How many users can one Wi-Fi access point support?

Sounds like a simple question. However, no matter how much you search, you can’t seem to find an answer. The reason is simple, it depends…

Let’s adjust the question slightly first. Let’s talk about devices when we are discussing technical aspects. Each user can have up to five devices (yes: laptop, tablet, work phone, personal phone, watch, weather station, internet radio…)

What are the user expectations or requirements?

It is a completely different matter to serve 40 IoT devices that occasionally transmit sensor data than to serve 40 user devices displaying separate 4K video streams each. VoIP calls like Skype won’t transfer that much data, but they are very sensitive to delays (called latency) and fluctuation in the delay (called jitter). So you first need to find out what kind of applications the users have in mind. The problem is that this is a moving target. Each time you improve the network the users will find uses for the new capacity. That means the expectations and requirements will be totally different next year.

Limited air time

Wi-Fi is a shared media, which means the devices compete for air time. While one device is transmitting the others are receiving or at least wait in silence. (802.11ac introduced MU-MIMO which allows concurrent transmission for a few devices at a time, but this hasn’t changed the situation significiantly.) The net result is that as the number of devices grows so does the queue of devices waiting for a turn to transmit, which will increase latency and jitter.

The more data is transferred the higher is the utilization, which increases the wait times as well, since the turns are longer.

Think of it as a negotiation table. As the number of negotiators increases the longer it takes for each get a turn to speak. If the speeches are long it will take even longer to get a new turn. In Wi-Fi there is no chairman to give turns in order, but the process is somewhat random.

The cell size

The more area an access point covers the more variety there will be in the client connection qualities. Some devices will be closer to the AP while some will be at the edge.

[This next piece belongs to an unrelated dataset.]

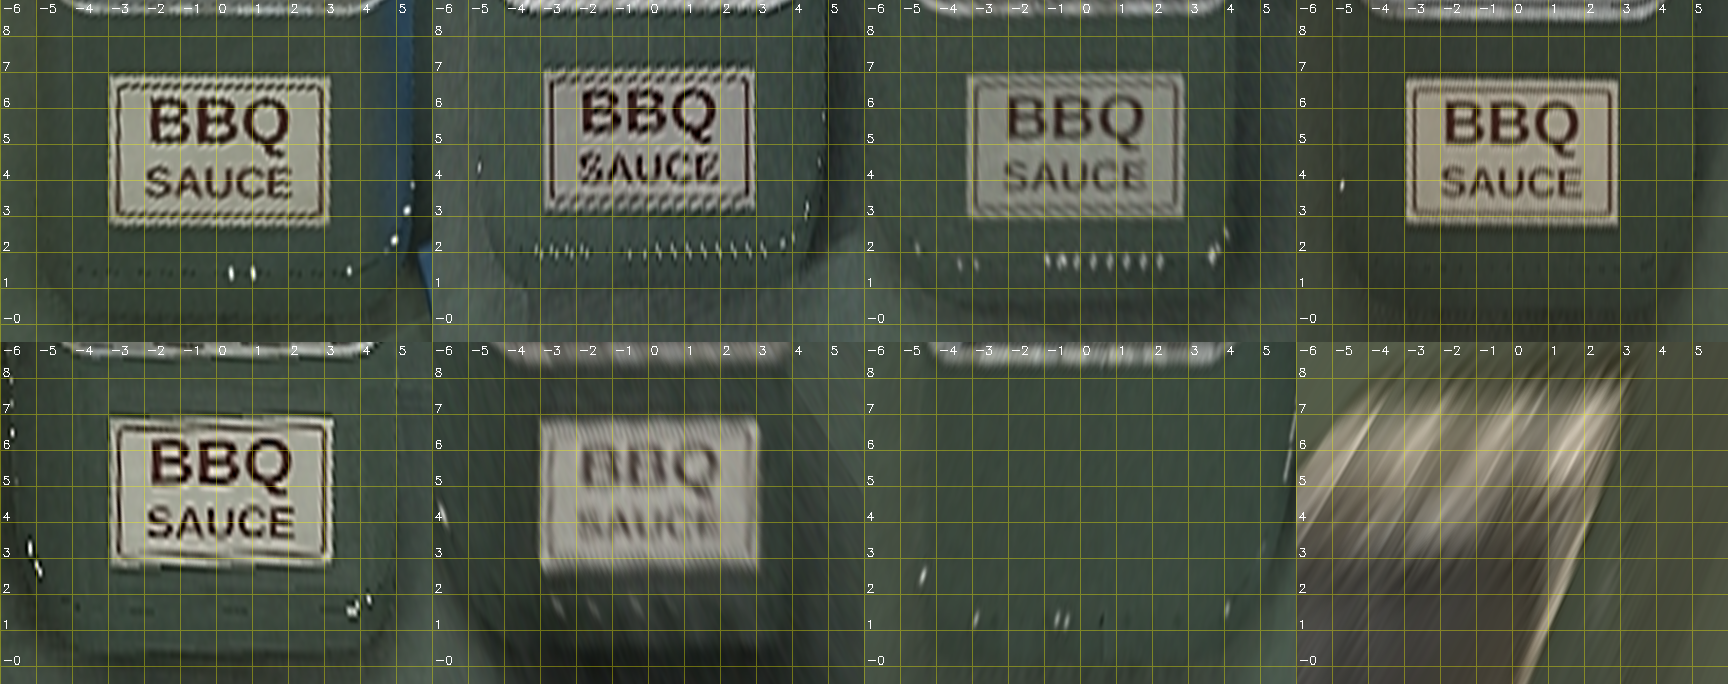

The devices on the edge will use hundreds of times more time (the minimum rate is 1Mbps) to transmit the same amount of data as the devices close to the AP (at 300/450/600Mbps).

In theory transmitting one megabyte at 1Mbps takes 8 seconds or 8000ms while it takes just 13ms at 600Mbps. In practice you should double those figures to account for the overheads and acknowledgments but still the ratio is 1:600.

So what IS the answer?

Some vendors will give you a figure: 50, 100 or 255 devices. The last one probably just means how many devices the AP can hold in memory at one time. 255 devices competing for air time is an impossible scenario, unless we are talking about the IoT devices sending sensory data once a minute. The 50–100 devices per AP is the well known case when a hotel advertises “We have FREE Wi-Fi!” Yes, they do, but it is useless.

According to 802.11 the theoretical limit is 2007. Most chipsets will set the bar lower: 100, 128, 255 or some other number. There is no point in comparing the figures. They don’t tell anything about the power or quality of the AP.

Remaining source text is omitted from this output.